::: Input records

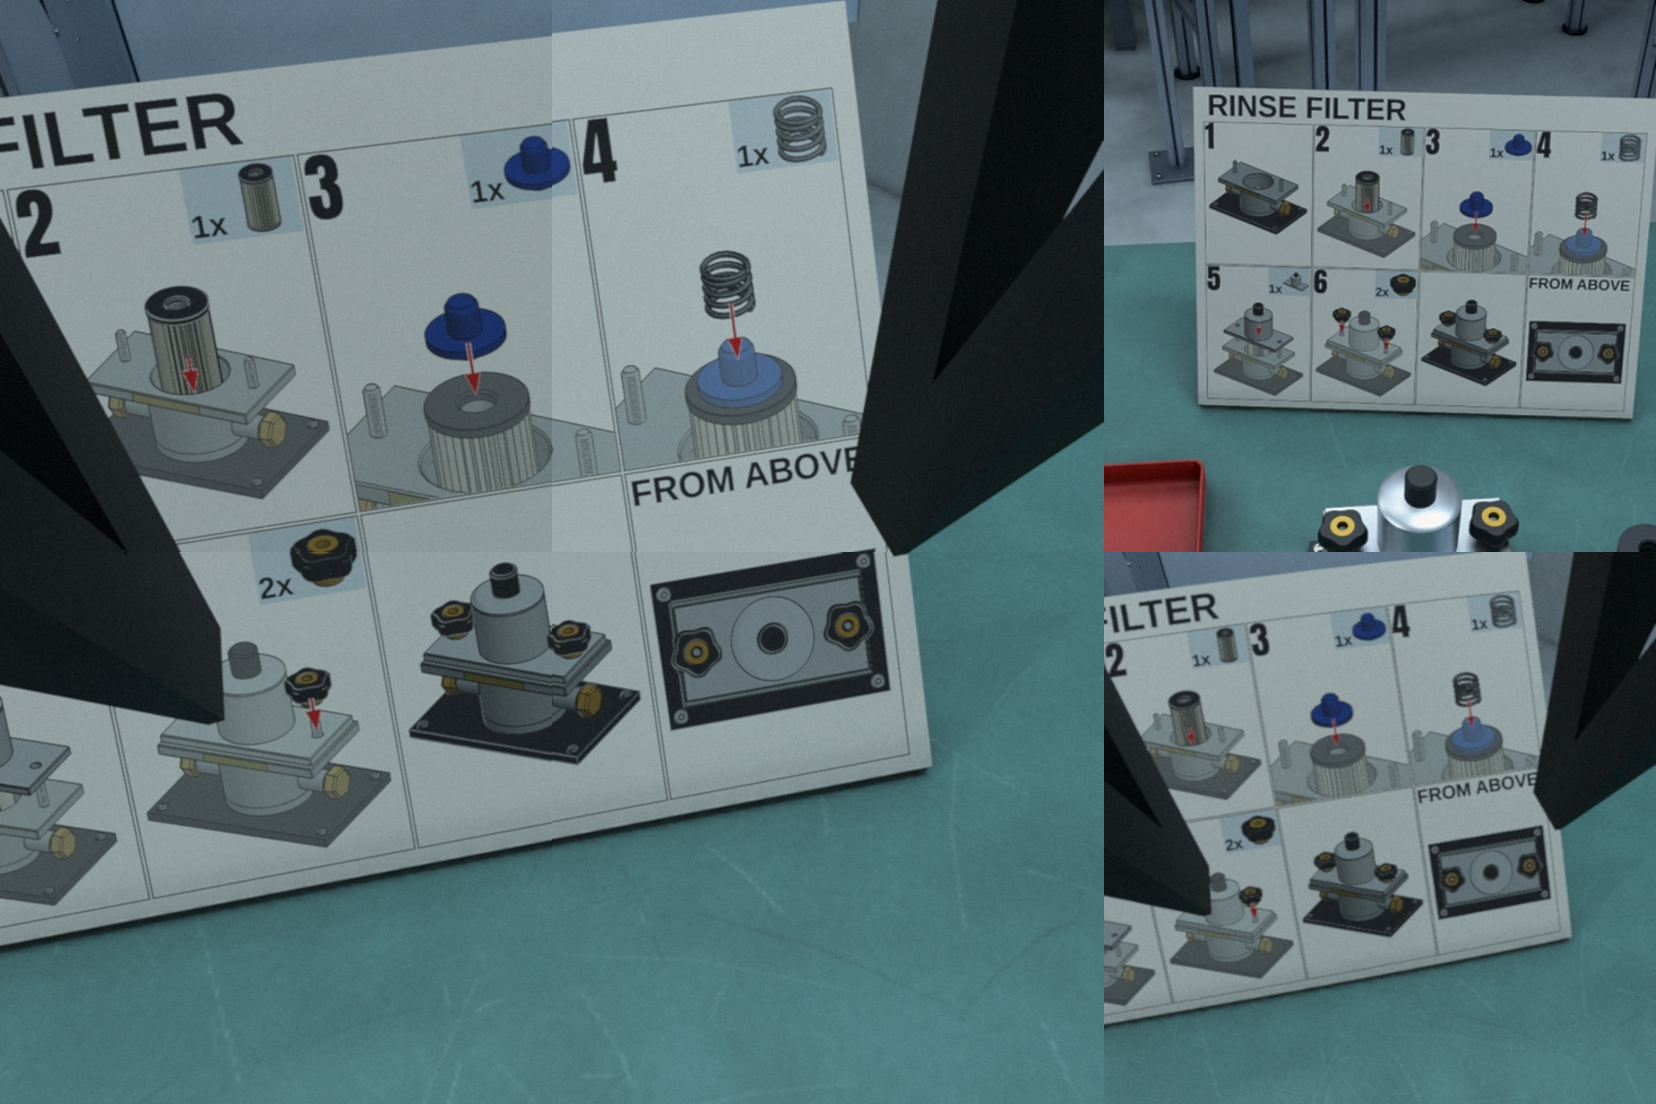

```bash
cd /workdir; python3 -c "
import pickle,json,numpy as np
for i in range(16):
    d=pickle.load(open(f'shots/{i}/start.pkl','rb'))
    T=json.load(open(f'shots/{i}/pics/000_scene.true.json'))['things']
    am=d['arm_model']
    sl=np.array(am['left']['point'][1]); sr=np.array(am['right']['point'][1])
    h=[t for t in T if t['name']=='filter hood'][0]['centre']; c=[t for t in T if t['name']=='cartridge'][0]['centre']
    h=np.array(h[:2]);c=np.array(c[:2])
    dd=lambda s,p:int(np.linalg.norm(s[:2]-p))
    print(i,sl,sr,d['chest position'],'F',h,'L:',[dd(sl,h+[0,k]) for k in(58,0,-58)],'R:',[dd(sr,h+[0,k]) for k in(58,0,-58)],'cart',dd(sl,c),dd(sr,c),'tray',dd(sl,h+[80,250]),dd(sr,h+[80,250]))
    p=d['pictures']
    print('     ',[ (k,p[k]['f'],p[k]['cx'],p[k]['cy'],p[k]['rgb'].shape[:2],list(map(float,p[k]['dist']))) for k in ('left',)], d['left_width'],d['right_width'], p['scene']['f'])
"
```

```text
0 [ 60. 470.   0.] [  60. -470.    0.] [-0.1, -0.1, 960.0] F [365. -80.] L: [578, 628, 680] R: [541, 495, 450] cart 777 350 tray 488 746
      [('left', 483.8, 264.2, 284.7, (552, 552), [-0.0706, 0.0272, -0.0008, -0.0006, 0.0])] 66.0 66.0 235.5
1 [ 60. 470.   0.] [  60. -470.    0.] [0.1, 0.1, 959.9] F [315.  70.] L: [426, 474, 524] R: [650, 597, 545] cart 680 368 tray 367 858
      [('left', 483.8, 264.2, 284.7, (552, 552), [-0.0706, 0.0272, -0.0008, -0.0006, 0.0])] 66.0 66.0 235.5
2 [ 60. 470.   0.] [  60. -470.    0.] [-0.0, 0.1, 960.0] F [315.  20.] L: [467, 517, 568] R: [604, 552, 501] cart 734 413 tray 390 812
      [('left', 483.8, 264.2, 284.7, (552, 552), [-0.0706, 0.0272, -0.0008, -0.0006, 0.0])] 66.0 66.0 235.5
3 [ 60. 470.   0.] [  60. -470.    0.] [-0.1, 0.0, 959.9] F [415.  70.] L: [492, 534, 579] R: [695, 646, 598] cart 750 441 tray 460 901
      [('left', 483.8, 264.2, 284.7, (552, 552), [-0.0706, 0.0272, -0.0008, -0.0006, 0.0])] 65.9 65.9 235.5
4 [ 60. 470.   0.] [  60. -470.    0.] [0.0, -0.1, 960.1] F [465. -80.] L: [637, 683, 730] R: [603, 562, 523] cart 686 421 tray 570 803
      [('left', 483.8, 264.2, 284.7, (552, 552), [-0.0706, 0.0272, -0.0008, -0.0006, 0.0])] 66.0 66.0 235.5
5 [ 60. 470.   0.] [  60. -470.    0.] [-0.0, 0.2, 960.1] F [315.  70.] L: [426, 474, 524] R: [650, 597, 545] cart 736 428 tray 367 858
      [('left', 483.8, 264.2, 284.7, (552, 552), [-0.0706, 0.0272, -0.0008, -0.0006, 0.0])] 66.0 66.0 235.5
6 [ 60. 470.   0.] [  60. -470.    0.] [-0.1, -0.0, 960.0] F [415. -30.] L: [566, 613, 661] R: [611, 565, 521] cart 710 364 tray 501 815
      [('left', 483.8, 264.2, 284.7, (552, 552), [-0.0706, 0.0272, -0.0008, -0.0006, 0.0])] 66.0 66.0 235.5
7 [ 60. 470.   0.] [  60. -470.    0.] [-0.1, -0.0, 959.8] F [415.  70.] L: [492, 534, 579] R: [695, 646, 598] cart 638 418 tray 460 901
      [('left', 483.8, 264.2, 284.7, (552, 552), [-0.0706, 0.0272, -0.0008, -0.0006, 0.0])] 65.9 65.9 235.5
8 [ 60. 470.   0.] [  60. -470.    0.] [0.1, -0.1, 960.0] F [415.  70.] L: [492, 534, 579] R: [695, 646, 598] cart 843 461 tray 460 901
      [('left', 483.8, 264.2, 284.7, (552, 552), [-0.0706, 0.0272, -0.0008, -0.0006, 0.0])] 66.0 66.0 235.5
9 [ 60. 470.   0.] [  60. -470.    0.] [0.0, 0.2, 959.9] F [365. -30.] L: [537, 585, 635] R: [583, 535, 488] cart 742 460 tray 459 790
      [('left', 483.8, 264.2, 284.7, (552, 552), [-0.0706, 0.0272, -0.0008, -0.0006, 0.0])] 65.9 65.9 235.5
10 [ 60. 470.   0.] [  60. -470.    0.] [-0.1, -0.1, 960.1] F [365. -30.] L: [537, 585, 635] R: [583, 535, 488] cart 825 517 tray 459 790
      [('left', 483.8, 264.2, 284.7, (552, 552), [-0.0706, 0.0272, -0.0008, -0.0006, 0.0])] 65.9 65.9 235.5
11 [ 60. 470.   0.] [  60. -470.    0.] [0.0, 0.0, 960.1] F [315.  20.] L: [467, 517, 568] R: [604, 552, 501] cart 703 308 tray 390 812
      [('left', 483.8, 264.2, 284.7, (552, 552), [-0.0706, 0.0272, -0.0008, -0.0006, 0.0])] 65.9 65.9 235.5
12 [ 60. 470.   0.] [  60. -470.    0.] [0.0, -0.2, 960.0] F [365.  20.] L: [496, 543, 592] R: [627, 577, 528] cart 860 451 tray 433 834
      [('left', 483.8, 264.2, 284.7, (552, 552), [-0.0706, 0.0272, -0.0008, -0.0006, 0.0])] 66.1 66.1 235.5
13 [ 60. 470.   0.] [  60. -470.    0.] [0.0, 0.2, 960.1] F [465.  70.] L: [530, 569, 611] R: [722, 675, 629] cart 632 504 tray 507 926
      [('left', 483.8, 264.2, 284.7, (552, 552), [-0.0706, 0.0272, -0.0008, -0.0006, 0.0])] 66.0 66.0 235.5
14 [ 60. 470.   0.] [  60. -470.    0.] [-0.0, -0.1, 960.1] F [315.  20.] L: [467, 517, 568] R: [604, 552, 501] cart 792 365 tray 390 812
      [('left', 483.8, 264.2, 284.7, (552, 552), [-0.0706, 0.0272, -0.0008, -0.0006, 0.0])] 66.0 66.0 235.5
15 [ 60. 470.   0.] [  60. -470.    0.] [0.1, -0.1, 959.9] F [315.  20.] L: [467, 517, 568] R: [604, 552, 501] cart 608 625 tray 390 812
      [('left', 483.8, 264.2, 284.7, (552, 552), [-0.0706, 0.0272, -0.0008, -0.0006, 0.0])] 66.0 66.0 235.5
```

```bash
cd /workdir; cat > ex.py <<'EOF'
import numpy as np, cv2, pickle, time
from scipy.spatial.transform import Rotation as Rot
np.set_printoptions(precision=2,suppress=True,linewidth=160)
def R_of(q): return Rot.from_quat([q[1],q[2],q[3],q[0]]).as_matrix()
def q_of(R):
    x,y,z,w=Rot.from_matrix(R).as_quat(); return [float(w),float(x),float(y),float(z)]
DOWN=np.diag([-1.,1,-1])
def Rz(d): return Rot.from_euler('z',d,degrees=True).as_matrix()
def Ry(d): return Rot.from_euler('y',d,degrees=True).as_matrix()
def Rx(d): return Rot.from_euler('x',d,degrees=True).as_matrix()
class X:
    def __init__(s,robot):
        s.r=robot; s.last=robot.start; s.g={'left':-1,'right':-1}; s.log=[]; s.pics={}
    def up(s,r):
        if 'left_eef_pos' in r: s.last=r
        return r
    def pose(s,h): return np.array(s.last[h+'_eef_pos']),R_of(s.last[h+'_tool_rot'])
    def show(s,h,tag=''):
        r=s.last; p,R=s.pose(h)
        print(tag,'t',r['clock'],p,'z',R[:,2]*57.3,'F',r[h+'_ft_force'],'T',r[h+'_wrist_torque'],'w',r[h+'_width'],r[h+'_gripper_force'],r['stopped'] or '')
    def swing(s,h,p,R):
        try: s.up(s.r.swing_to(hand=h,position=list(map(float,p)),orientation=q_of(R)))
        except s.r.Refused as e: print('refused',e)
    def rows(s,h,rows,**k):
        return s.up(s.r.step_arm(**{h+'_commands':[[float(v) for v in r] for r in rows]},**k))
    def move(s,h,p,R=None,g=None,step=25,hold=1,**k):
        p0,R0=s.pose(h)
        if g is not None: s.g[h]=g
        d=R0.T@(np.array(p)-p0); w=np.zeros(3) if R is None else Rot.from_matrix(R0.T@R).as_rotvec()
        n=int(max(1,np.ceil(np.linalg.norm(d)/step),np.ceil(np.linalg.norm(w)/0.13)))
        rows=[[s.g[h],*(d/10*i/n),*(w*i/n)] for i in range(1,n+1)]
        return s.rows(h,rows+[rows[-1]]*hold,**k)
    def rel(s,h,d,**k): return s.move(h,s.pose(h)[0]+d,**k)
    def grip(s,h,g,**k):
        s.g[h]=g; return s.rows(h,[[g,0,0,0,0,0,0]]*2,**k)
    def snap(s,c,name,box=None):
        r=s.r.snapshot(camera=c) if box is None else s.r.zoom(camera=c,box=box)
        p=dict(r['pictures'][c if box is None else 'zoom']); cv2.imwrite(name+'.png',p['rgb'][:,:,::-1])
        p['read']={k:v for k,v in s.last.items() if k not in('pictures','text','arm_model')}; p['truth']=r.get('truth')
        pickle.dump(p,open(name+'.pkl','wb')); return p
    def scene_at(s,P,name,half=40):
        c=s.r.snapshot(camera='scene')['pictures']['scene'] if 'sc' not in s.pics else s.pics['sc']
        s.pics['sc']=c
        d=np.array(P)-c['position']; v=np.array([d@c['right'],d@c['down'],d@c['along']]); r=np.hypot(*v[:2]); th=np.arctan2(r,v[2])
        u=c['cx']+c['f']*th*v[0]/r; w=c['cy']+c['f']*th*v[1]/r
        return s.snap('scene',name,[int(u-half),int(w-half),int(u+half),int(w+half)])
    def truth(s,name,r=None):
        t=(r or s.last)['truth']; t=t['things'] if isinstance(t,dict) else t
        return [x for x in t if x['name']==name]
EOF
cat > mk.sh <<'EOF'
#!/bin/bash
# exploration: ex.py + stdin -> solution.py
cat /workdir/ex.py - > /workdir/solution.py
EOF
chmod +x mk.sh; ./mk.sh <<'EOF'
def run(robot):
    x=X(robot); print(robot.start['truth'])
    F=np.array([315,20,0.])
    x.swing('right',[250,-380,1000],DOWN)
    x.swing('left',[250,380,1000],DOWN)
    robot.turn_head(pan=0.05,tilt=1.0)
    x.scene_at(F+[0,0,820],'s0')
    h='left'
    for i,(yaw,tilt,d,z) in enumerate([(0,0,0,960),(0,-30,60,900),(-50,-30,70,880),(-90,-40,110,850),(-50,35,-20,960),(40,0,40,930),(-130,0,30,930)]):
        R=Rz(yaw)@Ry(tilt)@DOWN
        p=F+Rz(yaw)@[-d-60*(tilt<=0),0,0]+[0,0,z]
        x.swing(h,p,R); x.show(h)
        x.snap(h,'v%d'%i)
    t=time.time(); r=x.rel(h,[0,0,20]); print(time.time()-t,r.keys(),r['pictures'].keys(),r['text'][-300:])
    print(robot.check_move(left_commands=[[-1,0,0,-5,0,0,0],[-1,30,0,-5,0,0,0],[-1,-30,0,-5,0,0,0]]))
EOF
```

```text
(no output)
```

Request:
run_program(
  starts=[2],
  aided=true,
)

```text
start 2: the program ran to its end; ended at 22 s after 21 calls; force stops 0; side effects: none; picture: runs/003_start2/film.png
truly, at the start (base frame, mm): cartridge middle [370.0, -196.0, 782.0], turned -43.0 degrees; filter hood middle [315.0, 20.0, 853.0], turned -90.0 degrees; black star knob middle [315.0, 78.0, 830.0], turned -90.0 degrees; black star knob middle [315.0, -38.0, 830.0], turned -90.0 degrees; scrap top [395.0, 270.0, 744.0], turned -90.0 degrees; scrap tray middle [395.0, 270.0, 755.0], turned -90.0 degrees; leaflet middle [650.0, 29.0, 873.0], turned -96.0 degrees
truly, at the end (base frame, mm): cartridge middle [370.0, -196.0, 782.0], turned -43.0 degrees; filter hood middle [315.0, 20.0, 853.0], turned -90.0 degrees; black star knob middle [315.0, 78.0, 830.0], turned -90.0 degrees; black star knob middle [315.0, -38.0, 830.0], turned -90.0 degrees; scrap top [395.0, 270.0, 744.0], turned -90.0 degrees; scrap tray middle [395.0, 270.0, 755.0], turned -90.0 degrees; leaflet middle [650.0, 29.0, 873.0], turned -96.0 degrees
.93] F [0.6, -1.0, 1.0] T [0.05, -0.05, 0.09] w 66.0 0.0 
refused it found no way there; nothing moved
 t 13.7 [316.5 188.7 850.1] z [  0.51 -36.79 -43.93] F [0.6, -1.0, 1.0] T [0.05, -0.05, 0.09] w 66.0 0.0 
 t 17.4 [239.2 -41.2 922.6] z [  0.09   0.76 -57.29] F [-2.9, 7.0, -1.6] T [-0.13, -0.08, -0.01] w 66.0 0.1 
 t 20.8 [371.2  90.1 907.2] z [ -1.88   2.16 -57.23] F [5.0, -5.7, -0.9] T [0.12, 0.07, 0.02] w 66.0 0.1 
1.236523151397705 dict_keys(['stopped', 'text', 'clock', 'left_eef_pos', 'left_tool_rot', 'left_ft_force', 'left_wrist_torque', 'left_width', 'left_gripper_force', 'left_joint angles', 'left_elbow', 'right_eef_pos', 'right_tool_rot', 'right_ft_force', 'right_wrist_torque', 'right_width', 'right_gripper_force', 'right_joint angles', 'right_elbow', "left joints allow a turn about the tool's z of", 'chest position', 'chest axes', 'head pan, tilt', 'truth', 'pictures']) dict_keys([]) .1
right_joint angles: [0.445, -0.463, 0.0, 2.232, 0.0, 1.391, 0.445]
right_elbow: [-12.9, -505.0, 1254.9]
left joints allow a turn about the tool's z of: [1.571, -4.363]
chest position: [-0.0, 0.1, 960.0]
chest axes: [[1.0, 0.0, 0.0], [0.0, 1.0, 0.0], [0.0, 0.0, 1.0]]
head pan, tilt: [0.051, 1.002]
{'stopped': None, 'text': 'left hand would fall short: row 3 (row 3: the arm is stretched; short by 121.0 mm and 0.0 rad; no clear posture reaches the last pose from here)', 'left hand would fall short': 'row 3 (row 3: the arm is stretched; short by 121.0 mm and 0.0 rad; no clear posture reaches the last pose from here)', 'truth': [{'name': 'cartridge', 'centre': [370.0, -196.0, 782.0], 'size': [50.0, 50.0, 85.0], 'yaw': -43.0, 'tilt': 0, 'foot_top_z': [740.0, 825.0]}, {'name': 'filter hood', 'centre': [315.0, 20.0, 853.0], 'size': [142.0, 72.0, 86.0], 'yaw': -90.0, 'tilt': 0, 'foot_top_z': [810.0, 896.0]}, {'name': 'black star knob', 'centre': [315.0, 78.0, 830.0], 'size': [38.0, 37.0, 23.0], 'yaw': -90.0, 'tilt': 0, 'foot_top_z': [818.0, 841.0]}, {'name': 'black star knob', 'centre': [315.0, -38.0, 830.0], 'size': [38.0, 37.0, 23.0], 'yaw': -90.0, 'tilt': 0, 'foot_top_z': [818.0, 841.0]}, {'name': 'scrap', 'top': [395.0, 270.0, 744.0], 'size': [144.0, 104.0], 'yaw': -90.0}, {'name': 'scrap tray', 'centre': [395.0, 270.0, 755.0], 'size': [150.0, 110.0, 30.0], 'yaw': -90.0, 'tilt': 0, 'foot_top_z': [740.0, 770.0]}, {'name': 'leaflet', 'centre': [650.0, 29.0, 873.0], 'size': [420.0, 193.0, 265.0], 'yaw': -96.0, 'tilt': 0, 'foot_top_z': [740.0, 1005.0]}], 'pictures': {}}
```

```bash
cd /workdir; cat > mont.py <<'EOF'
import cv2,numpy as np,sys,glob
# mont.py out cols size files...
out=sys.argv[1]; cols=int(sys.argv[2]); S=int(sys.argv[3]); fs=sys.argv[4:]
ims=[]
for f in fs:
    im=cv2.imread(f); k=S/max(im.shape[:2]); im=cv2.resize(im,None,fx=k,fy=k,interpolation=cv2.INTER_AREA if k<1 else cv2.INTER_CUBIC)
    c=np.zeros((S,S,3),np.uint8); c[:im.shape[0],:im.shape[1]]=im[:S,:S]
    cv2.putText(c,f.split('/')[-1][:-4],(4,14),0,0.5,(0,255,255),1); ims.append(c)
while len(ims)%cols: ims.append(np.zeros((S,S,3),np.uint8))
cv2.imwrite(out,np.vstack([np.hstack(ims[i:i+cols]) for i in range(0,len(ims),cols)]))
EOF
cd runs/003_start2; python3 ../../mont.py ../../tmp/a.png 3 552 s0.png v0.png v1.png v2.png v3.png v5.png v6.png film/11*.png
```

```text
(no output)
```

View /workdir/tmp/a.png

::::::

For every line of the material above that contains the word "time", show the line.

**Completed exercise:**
import numpy as np, cv2, pickle, time
    t=time.time(); r=x.rel(h,[0,0,20]); print(time.time()-t,r.keys(),r['pictures'].keys(),r['text'][-300:])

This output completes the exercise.